Unless I'm mistaken (hmm, I'm using that expression a lot), it's a bit
more complicated than that.
Just because, according to quantum mechanics, a particle can interact
over great distances with no delay doesn't mean that *information* can
be transferred over that distance without the delay (it's one of those QM
weirdnesses that I have no hope of fully understanding). I have the
impression that quantum mechanics doesn't disagree with GR about this
subject.
For example it was specifically noted in the relatively recent test
result of quantum teleportation that although the particles were (at least
apparently) teleported at superluminal speeds, the technique could still
not be used to transfer information from one place to another at superluminal
speeds. Thus there was no contradiction with GR.

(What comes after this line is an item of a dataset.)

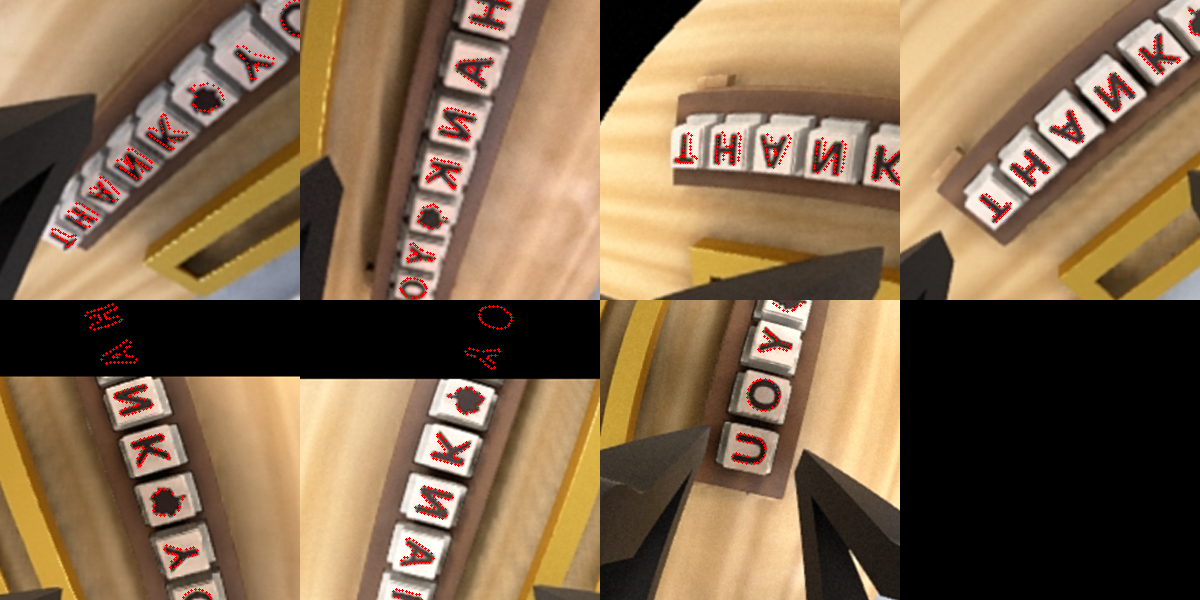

GR itself doesn't forbid the distance between two points in space growing
faster than c. This is actually what is currently mostly accepted as
happening in the universe, and the cause for the so-called cosmological
horizon (the farthest parts of the Universe are receding from us faster
than c, which means we can *never* get any information about those parts
by any possible means, which in turn means that there's a "horizon" which
effectively completely conceals the rest of the Universe from us). This is
accepted because it actually doesn't break GR equations.
However, even in this circumstance *information* cannot be transferred at
superluminal speeds between two points in space. In other words, even if
we invented a machine which would create new space between two points so
fast that the two points recede from each other faster than c, this could
not be used to transport anything between the points faster than c.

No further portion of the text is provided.